- Larger debt signals the completion of a bachelor’s degree or a graduate degree, which is highly correlated with higher earning potential and economic stability.
- Fannie Mae offers a student loan cash-out refinance program where borrowers can pay off their student loan debt by using a home loan refinance.
- Illinois and Maryland have developed SmartBuy programs that help potential first-time homeowners who have student loans.
- The Biden administration stopped accepting applications for its relief on Friday after a federal district judge in Texas struck down its plan.
A white high school dropout has a better chance of owning a home than a Black college grad.
That's according to new research from the Urban Institute, which found that while plenty of homebuyers have student loan debt, less access to generational wealth among young Black adults is a root cause of higher student debt burdens and a substantial barrier to accessing homeownership.
The inability to repay debt or build generational wealth through homeownership contributes to the widening of the racial wealth gap, the Urban Institute said. In its report, researchers offer policy solutions to mitigate the effects of student loan debt on mortgage lending and homeownership, and discuss the impact they have on closing the racial homeownership gap. This includes flexibility in the treatment of student loan debt for mortgage lending, merging student loans into mortgage debt, and utilizing state programs to subsidize borrowers’ down payments.

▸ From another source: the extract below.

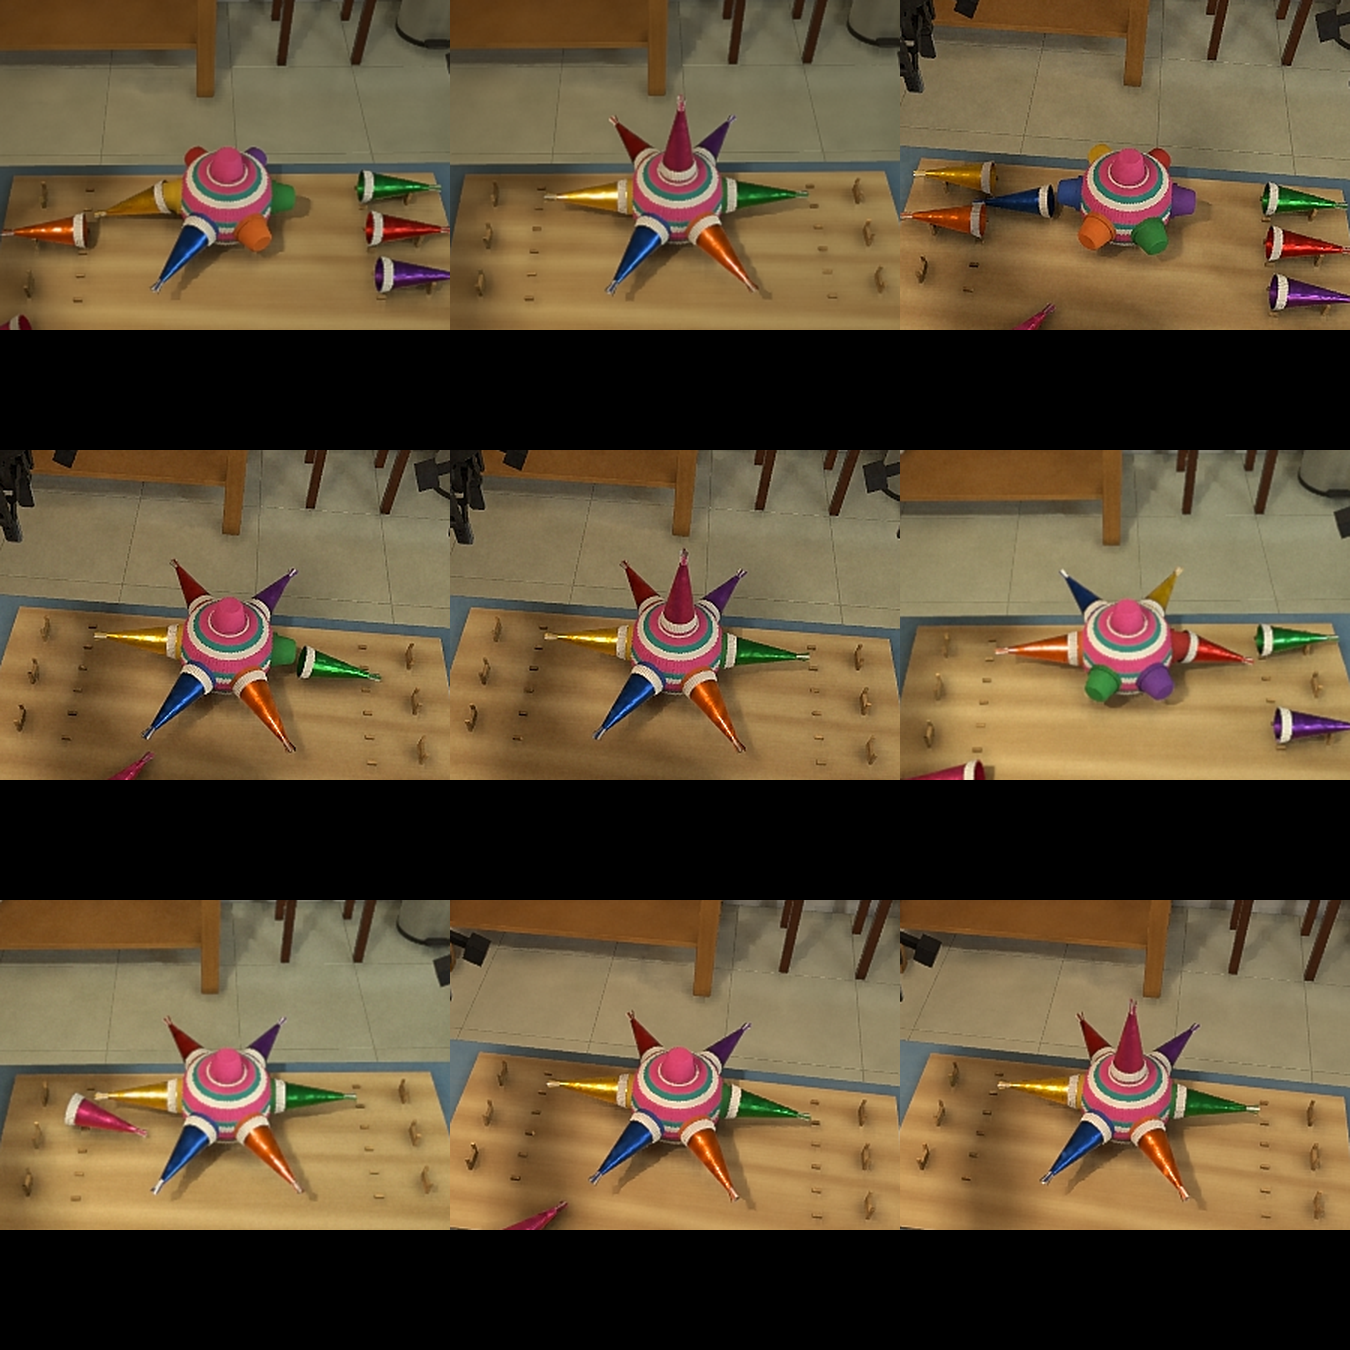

The homeownership rate among young (age 25 to 40) Black bachelor’s degree recipients is lower than that of young white adults who did not complete high school, according to the report. Homeownership levels among young adults have been falling for all racial and ethnic groups since the year 2000, but the decline has been steepest for Black households, which experienced an 11% homeownership rate decline between 2000-19.
Additionally, Black bachelor’s degree recipients are more likely than others to graduate with student loan debt, and are more likely to struggle with delinquency and default. Among a cohort of college students who enrolled in the 2003-04 academic year, about half of Black borrowers defaulted on their loans by 2017. This is substantially higher than the 29% default rate for all borrowers and a 21% default rate for white borrowers.
Researchers from the Urban Institute support and suggest changes to the following policy solutions:
- Flexibility in treatment of student loan debt for mortgage lending. Lenders have revised lending standards to better account for how student loan debt affects lending risk. Those who have debt for their education have at least some college experience, and larger debt signals the completion of a bachelor’s or graduate degree, which is highly correlated with higher earning potential and economic stability. Recognizing this relationship and income-driven repayment (IDR) options for federal borrowers, lenders have revised how they incorporate student loan debt into the debt-to-income ratio (DTI). Research shows those who enter IDR have a lower likelihood of defaulting on their student loans. IDR options can also help Black borrowers lower their DTI ratios and reduce negative impacts on their credit scores.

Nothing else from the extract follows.